Steak with warm Asian mushroom salad
Adding a big-flavoured mushroom salad turns a simple steak into a memorable meal.
Ingredients
2 x 400g T-bone steaks, at room temperature
2 tbsp sesame oil
400g mixed Asian mushrooms, sliced
2 garlic cloves, sliced
1 bunch snake beans, trimmed
2 tbsp soy sauce
2 tbsp black vinegar
1 tbsp store-bought pickled red chilli (or 1 finely sliced red chilli)
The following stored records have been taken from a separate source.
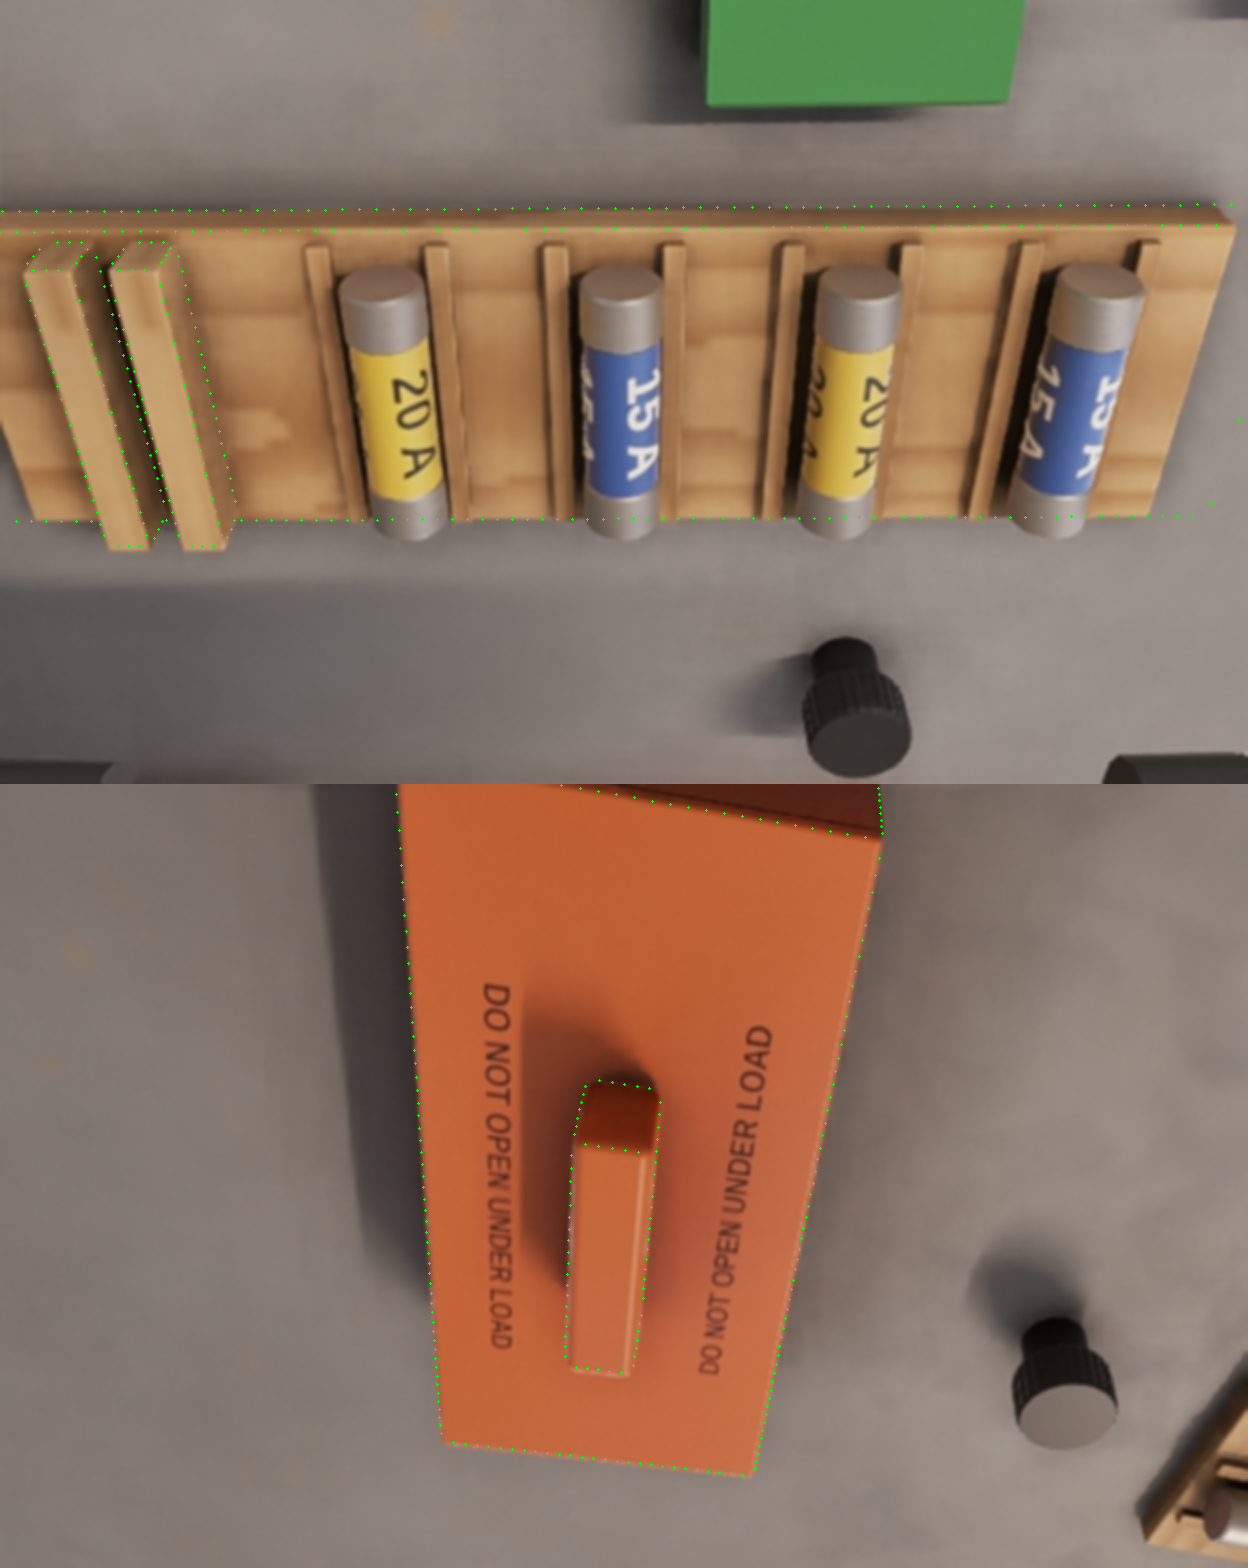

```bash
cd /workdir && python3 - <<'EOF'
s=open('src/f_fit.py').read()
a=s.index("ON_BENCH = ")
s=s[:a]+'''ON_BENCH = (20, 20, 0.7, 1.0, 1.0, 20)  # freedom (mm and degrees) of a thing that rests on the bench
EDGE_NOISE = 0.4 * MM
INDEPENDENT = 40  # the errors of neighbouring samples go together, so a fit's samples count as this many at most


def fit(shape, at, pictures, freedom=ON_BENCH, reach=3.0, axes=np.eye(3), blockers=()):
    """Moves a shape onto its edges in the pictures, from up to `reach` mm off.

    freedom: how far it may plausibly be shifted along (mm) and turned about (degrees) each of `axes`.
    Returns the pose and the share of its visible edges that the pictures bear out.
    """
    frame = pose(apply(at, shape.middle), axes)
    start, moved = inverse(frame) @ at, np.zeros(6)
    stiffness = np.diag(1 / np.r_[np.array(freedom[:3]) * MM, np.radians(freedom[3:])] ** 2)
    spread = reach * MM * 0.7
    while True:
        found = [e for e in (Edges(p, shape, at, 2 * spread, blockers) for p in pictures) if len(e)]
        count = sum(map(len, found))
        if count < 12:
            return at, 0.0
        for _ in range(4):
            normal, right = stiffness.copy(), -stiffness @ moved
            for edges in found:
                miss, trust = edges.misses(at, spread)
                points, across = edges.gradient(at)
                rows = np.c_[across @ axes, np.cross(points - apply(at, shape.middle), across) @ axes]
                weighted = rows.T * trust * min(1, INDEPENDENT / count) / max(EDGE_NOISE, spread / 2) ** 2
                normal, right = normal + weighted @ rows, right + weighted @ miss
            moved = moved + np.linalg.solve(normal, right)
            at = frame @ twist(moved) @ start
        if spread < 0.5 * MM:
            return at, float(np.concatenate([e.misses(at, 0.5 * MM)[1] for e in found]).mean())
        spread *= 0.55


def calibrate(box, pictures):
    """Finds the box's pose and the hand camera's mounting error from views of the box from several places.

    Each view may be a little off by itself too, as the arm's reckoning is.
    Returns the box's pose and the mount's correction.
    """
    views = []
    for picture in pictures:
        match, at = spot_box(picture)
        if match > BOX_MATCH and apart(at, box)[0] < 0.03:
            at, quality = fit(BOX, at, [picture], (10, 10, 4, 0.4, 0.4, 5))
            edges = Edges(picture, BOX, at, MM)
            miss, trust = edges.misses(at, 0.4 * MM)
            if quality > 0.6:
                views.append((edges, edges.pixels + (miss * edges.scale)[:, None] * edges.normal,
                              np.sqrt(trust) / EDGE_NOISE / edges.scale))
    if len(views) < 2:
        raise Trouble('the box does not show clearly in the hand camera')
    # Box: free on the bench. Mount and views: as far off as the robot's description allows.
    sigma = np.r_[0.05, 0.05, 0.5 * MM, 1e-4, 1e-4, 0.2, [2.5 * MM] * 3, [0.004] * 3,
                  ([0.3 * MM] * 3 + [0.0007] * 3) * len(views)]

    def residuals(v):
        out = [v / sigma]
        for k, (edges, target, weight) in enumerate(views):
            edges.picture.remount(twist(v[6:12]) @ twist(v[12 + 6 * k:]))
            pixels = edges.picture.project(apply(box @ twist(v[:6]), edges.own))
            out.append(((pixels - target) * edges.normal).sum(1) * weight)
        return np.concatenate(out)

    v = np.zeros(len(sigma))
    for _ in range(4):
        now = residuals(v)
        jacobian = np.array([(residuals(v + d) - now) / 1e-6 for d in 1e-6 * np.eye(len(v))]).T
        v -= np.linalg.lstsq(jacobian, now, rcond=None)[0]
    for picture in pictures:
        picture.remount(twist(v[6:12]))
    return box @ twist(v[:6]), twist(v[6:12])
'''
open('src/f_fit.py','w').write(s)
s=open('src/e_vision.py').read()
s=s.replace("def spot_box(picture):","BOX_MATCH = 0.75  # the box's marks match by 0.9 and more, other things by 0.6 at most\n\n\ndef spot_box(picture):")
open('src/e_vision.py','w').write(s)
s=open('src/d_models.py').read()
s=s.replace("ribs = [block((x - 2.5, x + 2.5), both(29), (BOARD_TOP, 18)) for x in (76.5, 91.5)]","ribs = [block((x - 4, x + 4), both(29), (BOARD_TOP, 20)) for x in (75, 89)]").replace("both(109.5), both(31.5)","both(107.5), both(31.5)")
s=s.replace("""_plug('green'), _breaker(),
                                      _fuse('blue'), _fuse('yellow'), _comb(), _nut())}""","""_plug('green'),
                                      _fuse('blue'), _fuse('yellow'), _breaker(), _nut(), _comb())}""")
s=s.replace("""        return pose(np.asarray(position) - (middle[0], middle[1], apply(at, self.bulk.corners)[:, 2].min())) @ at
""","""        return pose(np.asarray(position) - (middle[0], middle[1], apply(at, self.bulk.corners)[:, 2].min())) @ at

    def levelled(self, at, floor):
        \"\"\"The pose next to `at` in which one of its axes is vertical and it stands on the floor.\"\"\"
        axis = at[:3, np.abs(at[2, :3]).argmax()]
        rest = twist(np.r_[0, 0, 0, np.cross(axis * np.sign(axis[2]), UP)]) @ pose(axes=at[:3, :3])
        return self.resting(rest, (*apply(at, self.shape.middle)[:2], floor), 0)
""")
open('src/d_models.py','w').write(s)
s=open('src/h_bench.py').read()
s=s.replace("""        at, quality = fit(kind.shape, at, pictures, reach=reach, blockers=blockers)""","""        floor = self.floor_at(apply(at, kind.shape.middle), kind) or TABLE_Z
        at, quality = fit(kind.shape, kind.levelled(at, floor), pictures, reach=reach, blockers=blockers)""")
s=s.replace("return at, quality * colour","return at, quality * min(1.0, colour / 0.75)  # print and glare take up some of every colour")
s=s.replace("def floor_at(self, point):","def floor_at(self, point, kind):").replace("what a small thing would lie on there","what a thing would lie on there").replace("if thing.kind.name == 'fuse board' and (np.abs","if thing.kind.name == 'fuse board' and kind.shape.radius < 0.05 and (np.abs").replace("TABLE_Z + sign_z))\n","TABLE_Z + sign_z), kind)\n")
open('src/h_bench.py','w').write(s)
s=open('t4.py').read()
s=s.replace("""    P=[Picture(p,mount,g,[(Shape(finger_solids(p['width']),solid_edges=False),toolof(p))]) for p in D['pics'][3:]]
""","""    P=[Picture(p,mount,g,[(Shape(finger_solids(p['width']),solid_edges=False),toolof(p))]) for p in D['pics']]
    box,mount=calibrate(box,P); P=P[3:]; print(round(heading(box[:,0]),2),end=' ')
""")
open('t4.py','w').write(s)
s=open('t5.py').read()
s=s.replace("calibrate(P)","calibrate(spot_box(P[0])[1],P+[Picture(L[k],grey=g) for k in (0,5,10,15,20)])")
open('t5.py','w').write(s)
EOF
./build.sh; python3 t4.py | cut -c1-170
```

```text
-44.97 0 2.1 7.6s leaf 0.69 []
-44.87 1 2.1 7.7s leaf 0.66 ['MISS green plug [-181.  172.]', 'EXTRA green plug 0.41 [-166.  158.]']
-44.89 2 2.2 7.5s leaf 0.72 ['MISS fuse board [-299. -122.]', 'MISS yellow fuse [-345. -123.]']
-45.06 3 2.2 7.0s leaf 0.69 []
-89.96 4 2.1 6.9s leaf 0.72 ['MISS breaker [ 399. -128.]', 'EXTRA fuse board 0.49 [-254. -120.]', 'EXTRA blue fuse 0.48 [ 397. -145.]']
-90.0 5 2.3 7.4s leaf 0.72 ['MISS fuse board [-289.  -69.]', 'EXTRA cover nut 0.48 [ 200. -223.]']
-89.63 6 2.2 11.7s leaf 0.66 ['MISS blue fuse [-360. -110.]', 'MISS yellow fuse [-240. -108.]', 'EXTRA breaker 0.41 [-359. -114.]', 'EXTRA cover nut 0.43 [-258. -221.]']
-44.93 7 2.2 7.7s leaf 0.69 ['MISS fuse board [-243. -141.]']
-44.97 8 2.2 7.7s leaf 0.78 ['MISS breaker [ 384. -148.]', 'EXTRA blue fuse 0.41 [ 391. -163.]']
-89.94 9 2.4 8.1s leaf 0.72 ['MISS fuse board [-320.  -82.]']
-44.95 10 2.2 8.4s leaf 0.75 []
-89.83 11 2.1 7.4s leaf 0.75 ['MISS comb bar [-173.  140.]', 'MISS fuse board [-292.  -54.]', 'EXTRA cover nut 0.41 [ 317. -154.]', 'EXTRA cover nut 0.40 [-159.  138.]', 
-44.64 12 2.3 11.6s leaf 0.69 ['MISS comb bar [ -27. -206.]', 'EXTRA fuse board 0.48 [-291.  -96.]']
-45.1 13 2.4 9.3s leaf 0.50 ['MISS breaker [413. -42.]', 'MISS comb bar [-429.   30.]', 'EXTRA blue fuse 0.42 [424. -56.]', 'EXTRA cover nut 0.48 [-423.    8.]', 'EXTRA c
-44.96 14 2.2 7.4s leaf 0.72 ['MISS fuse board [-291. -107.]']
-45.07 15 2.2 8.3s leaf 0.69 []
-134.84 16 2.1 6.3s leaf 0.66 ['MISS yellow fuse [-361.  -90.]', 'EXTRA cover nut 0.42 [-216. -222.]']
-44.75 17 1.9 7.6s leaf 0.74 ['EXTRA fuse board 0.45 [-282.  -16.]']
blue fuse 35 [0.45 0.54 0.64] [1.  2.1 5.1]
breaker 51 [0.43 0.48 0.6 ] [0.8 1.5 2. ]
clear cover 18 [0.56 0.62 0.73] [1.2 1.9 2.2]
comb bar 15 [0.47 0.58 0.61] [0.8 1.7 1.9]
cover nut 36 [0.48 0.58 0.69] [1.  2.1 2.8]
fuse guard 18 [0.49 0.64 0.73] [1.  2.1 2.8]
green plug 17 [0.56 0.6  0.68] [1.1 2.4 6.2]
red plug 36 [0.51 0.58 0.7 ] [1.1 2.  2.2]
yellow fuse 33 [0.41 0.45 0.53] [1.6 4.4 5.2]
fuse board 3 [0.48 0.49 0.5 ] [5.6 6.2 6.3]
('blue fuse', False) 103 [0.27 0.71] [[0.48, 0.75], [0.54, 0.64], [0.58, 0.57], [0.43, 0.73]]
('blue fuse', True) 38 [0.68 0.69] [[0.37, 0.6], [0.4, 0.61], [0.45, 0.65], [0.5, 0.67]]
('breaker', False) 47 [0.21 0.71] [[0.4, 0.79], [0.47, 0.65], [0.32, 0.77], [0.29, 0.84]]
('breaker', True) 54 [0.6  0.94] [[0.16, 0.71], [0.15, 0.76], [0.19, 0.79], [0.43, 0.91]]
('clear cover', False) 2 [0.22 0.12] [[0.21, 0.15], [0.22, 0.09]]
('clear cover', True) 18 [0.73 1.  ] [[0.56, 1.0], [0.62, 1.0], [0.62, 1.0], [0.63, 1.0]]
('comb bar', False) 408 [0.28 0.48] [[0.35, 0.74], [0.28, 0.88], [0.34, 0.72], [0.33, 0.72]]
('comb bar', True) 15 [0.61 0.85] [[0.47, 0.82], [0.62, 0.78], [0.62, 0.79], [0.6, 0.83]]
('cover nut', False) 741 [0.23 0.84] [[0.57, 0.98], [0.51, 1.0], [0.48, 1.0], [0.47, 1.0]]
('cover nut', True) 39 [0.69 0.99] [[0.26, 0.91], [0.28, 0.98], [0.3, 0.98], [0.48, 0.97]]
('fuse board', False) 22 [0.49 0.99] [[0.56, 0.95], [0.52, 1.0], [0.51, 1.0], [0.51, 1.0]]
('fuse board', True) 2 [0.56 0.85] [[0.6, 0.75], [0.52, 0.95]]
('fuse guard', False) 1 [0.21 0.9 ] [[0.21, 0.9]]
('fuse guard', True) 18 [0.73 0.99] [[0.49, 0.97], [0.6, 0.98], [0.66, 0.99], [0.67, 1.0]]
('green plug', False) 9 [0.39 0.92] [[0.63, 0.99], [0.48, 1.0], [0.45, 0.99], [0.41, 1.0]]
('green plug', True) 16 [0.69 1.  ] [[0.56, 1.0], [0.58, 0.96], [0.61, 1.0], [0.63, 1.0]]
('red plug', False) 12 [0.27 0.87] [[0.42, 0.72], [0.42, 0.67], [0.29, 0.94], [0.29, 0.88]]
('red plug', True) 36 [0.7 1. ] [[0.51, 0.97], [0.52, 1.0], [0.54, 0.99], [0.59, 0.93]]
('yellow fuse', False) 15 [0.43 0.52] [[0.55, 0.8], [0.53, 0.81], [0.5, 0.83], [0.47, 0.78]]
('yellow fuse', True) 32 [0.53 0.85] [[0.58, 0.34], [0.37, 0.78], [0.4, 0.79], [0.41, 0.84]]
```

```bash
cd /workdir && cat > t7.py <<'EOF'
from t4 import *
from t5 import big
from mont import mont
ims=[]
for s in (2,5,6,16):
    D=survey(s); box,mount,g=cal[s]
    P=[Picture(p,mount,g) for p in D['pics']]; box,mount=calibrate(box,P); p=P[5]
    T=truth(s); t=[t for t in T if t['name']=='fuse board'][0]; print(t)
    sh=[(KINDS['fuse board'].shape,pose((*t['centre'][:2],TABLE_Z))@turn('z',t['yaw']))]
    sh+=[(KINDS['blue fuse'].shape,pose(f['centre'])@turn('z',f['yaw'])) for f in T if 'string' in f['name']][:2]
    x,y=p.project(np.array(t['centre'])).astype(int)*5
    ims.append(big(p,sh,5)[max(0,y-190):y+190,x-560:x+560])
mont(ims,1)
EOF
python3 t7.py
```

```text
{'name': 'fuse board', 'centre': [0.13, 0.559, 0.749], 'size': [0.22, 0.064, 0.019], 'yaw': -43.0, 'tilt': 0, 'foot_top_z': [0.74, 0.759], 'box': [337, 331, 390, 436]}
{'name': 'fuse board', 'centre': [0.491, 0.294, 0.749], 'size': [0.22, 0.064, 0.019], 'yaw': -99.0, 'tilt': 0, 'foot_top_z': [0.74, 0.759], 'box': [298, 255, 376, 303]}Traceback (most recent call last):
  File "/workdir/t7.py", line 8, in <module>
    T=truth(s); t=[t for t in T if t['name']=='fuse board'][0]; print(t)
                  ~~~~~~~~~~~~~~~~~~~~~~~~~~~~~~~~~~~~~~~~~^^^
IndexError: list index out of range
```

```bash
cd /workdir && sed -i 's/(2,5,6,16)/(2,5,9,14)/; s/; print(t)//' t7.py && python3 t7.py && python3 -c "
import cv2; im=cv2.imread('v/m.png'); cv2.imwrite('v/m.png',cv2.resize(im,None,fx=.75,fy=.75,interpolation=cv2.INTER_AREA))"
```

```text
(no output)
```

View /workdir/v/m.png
1 cup Thai basil, to serve
Method
Step 1
Brush the steaks with a little sesame oil and season with salt and pepper. Heat a large heavy-based frying pan over high heat. Add the steaks and cook for 6 minutes each side (for medium). Remove and set aside to rest for 5 minutes.
Step 2
Add remaining oil to the same pan, then add the mushrooms and garlic. Season with pepper and cook for 6 minutes. Set aside.
Step 3
Meanwhile, blanch the snake beans in boiling salted water for 6 minutes. Drain and refresh in iced water.
Step 4
To make the dressing, whisk the soy sauce, vinegar and pickled (or sliced) chilli together in a medium bowl. Gently toss the mushrooms in the dressing. Serve the steaks with warm mushroom salad, snake beans and garnish with Thai basil.